MNIST is a three-dimensional data, we'll reshape it into the two-dimensional one. 

x_mnist = reshape(x_train, [x_train.shape[0], x_train.shape[1]*x_train.shape[2]])
print(x_mnist.shape)
 
(60000, 784) 
 
Here, we have 784 features and 60000 samples.  Now, we'll project it into two dimensions with Sparse PCA method and visualize it in a plot.
 
spca = SparsePCA(n_components=2, random_state=123)
z = spca.fit_transform(x_mnist)
df = pd.DataFrame()
df["y"] = y_train
df["comp-1"] = z[:,0]
df["comp-2"] = z[:,1]

sns.scatterplot(x="comp-1", y="comp-2", hue=df.y.tolist(),
                palette=sns.color_palette("hls", 10),
                data=df).set(title="MNIST data SparsePCA projection")
 



    The plot shows a two-dimensional visualization of the MNIST data. The colors define the target digits and their feature data location in 2D space.
 
    In this tutorial, we've briefly learned how to how to project data with Sparse PCA method and visualize the projected data in Python. The full source code is listed below.
 
 
 Source code listing

from sklearn.decomposition import SparsePCA 
from keras.datasets import mnist
from sklearn.datasets import load_iris
from numpy import reshape
import seaborn as sns
import pandas as pd

iris = load_iris()
x = iris.data
y = iris.target

spca = SparsePCA(n_components=2, random_state=123)
z = spca.fit_transform(x)
df = pd.DataFrame()
df["y"] = y
df["comp-1"] = z[:,0]
df["comp-2"] = z[:,1]

sns.scatterplot(x="comp-1", y="comp-2", hue=df.y.tolist(),
                palette=sns.color_palette("hls", 3),
                data=df).set(title="Iris data SparsePCA projection")

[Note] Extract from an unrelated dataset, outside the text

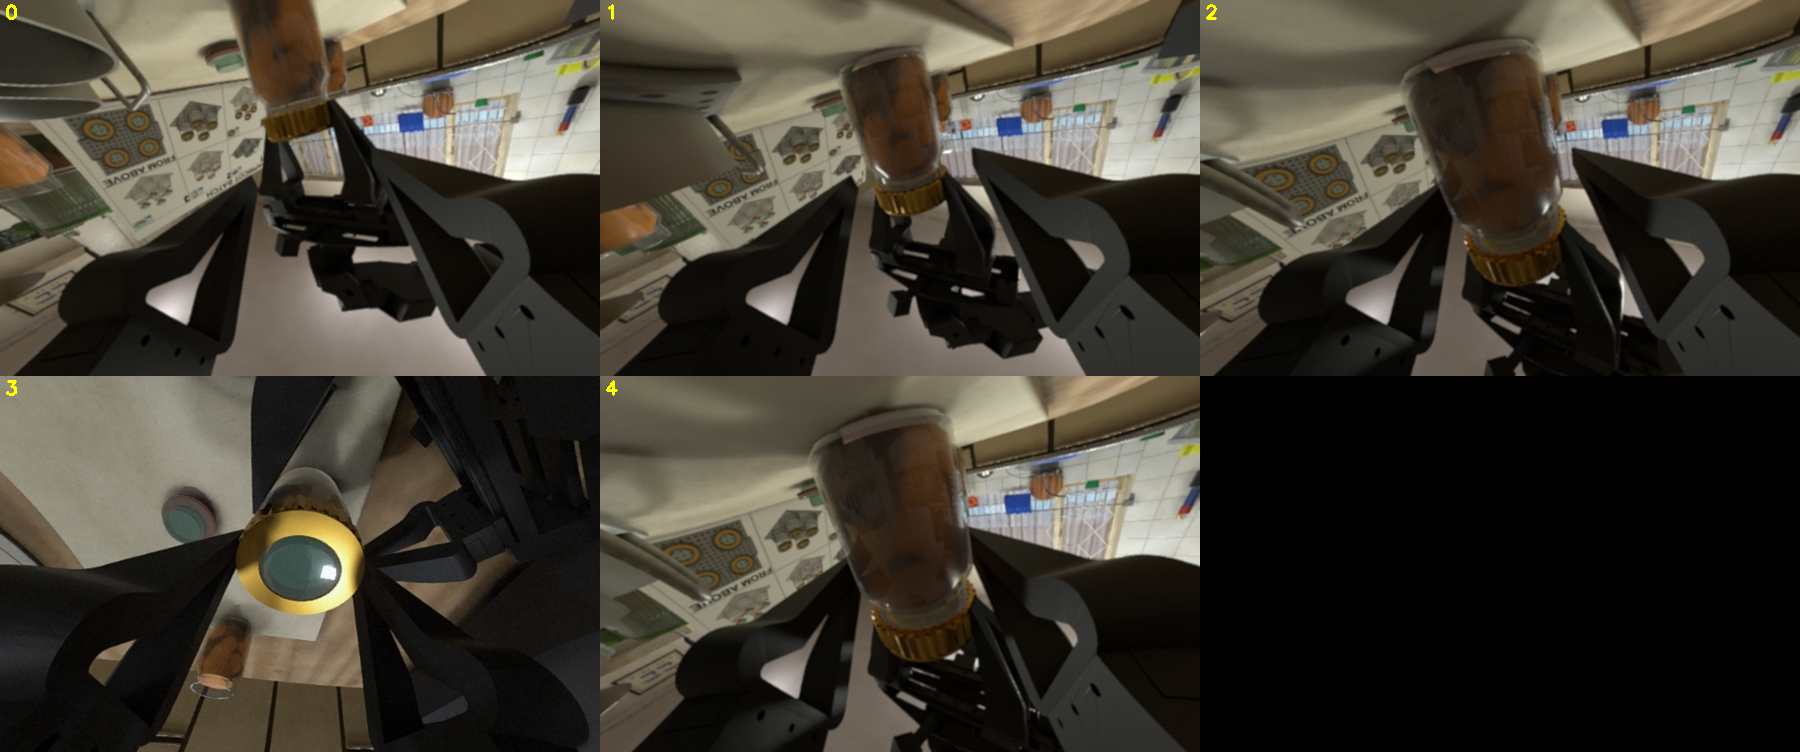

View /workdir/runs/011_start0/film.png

(x_train, y_train), (_ , _) = mnist.load_data()
print(x_train.shape) 

x_mnist = reshape(x_train, [x_train.shape[0], x_train.shape[1]*x_train.shape[2]])
print(x_mnist.shape)

spca = SparsePCA(n_components=2, random_state=123)
z = spca.fit_transform(x_mnist)

df = pd.DataFrame()
df["y"] = y_train
df["comp-1"] = z[:,0]
df["comp-2"] = z[:,1]

sns.scatterplot(x="comp-1", y="comp-2", hue=df.y.tolist(),
                palette=sns.color_palette("hls", 10),
                data=df).set(title="MNIST data SparsePCA projection")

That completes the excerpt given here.